A SRª PRESIDENTE (Gleisi Hoffmann. Bloco Parlamentar da Resistência Democrática/PT – PR) – Com a palavra o Senador Dário Berger.
O SR. DÁRIO BERGER (PMDB – SC. Pronuncia o seguinte discurso. Sem revisão do orador.) – Senadora Gleisi, que preside os trabalhos, preliminarmente, eu quero também me associar aos demais Senadores e cumprimentar V. Exª pela passagem do seu aniversário.
A SRª PRESIDENTE (Gleisi Hoffmann. Bloco Parlamentar da Resistência Democrática/PT – PR) – Obrigada.
O SR. DÁRIO BERGER (PMDB – SC) – Na verdade, essa é uma data muito especial para nós, porque, quando nós comemoramos o aniversário, estamos comemorando na verdade a vida, que nos deixa mais experientes, mais preparados, que nos impõe certos obstáculos e barreiras, muitas vezes quase intransponíveis, mas a vida segue. Nós precisamos continuar avançando e reconstruindo o Brasil para os brasileiros.

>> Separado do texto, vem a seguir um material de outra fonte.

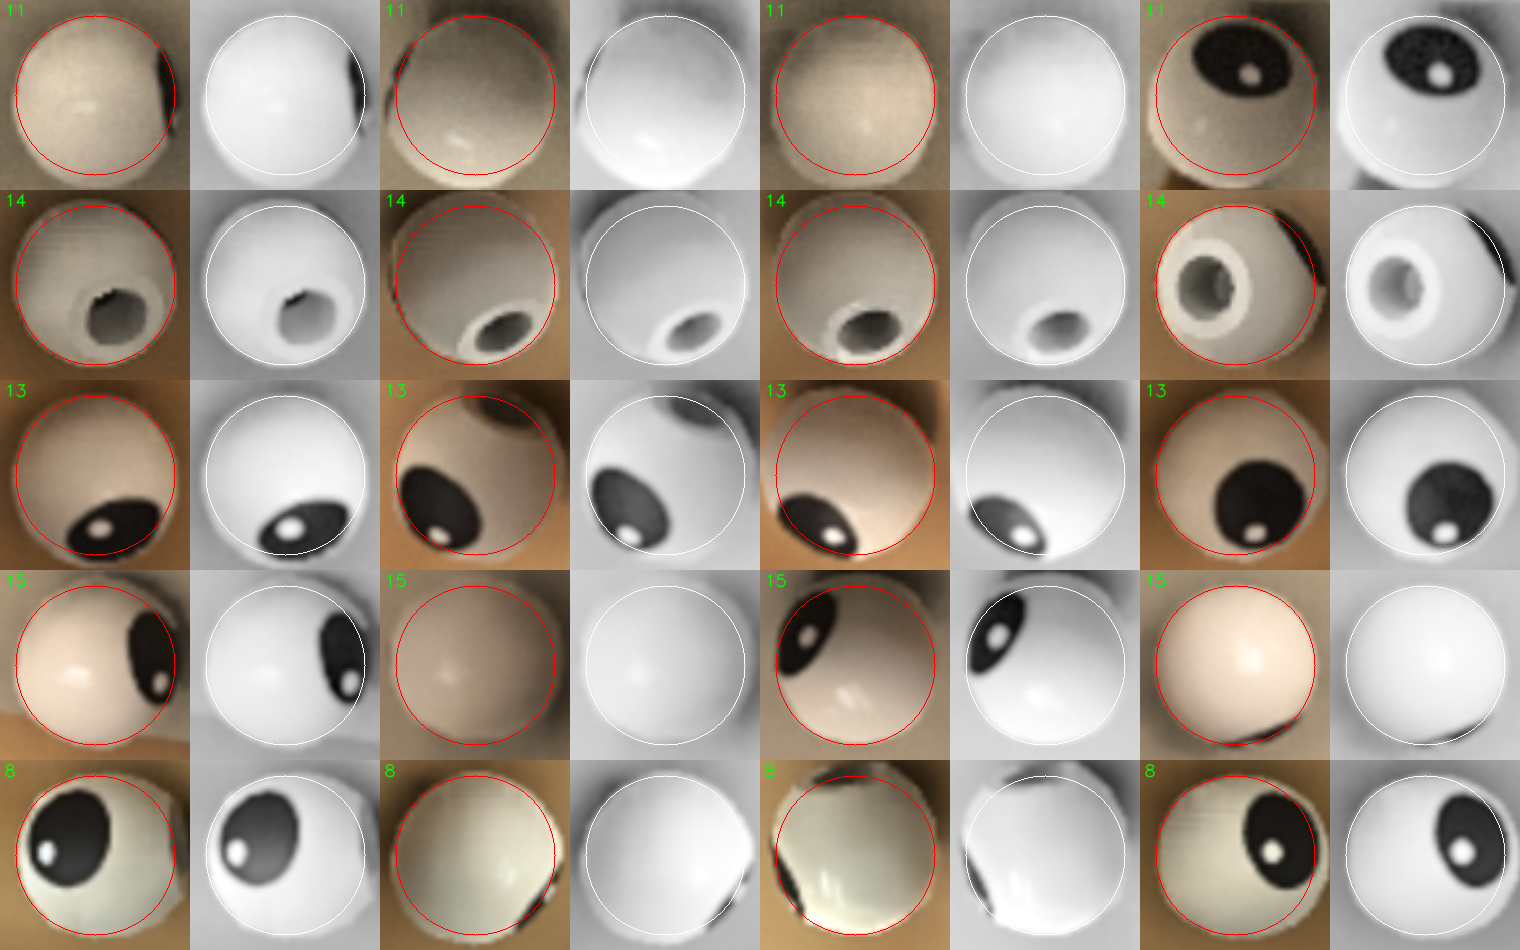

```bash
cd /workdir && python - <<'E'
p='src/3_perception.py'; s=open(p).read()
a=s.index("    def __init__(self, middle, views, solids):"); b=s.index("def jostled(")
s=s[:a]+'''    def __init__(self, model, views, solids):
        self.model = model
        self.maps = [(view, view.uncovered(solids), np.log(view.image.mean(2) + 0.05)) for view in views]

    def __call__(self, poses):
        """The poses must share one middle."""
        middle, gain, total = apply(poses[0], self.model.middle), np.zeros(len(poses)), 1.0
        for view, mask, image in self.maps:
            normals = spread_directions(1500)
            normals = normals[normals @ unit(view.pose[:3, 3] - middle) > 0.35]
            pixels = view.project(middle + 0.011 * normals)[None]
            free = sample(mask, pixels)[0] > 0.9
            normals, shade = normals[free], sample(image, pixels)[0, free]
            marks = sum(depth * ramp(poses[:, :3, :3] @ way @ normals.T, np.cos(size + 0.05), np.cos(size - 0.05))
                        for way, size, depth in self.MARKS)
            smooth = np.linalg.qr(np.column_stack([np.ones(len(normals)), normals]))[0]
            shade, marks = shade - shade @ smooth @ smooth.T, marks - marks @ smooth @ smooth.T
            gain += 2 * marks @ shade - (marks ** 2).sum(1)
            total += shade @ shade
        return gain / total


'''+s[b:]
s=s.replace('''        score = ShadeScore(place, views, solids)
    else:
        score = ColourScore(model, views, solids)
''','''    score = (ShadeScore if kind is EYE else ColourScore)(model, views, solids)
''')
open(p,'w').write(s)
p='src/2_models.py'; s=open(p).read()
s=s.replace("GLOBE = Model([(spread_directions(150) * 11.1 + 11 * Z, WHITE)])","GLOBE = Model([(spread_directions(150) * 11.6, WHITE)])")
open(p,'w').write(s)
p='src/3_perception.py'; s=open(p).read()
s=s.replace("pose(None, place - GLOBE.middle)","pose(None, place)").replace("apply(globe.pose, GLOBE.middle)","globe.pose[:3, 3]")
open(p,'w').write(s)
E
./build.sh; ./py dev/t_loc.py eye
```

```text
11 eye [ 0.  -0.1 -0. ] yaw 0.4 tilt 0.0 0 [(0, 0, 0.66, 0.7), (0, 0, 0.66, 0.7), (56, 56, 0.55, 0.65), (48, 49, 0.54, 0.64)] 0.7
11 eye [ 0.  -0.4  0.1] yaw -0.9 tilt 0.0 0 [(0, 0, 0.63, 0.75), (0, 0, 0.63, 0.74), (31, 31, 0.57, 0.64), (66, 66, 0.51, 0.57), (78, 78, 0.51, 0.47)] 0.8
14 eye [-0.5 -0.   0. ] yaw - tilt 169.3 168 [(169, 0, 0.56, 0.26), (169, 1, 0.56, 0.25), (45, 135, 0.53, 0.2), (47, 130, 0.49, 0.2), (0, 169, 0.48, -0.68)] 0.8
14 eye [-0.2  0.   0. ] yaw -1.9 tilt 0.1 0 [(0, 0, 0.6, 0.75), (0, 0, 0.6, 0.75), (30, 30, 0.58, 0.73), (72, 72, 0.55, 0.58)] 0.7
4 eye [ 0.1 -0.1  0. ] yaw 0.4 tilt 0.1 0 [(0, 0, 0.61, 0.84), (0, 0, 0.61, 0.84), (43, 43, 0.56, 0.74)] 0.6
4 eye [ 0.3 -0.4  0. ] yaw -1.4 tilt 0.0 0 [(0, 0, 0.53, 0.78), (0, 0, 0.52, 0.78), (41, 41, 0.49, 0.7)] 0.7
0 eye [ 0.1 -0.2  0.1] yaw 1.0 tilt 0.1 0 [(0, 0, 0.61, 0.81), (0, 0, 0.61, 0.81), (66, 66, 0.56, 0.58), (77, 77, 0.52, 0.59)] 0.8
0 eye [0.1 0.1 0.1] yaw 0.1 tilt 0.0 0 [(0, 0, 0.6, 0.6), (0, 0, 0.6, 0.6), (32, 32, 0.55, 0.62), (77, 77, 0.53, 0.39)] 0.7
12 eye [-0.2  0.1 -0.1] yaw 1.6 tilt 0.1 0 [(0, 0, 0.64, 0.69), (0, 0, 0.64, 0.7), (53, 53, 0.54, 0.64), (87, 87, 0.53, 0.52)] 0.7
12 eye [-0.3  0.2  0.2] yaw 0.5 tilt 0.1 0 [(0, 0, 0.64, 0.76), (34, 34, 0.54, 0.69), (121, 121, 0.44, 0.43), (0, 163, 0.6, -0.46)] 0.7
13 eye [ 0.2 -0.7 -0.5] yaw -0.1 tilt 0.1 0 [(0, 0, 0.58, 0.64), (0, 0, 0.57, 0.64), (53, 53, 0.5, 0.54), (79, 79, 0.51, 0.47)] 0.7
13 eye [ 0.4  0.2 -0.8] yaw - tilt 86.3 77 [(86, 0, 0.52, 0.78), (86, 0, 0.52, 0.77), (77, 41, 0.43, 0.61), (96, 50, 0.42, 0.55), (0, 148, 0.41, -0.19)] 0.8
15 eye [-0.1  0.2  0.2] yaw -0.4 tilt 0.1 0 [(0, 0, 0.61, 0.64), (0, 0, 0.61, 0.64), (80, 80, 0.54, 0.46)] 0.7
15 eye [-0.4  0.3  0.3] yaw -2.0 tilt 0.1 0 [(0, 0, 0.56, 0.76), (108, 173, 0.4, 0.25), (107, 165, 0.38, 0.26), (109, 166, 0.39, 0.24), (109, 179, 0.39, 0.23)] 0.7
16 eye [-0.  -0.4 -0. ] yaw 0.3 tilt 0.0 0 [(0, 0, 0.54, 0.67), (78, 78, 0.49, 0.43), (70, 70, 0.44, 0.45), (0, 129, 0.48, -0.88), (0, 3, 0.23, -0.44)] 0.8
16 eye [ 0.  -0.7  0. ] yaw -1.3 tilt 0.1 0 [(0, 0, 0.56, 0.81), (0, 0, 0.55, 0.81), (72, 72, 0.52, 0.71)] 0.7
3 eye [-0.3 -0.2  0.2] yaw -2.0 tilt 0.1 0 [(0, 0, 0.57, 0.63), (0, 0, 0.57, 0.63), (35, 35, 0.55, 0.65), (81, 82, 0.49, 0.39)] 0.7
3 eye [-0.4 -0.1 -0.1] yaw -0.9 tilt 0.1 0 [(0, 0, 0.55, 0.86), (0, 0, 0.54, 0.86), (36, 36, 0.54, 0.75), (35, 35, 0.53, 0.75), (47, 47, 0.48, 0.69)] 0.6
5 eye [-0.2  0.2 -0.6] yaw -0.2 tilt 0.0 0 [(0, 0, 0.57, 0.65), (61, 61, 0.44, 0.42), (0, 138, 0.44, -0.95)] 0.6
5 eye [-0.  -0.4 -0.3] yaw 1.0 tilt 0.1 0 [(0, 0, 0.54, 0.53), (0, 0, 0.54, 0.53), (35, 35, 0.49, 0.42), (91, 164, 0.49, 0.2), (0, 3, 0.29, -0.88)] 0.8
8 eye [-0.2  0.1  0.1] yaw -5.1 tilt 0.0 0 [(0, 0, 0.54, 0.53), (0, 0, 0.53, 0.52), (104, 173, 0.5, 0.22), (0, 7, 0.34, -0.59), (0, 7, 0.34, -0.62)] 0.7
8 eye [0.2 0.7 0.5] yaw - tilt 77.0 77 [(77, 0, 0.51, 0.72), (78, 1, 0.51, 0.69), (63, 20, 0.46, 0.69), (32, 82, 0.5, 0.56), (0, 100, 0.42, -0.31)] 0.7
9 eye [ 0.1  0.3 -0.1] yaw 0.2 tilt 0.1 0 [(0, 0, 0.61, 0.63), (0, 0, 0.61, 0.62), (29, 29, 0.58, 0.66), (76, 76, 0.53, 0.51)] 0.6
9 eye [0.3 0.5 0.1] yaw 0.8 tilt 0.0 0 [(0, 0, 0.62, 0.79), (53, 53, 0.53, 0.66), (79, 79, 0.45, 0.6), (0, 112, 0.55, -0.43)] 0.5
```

Pois muito bem, Srª Presidente, Srs. Senadores e Srªs Senadoras, no dia 14 de junho deste ano, o Tribunal de Contas da União decidiu auditar os valores dos salários pagos pelas estatais não dependentes aos seus presidentes e também aos seus diretores e demais colaboradores. Os ministros daquela Corte entenderam existir manifesto descompasso entre os valores praticados pela iniciativa privada e aqueles pagos pelas estatais e sociedades de economia mista em todo o País.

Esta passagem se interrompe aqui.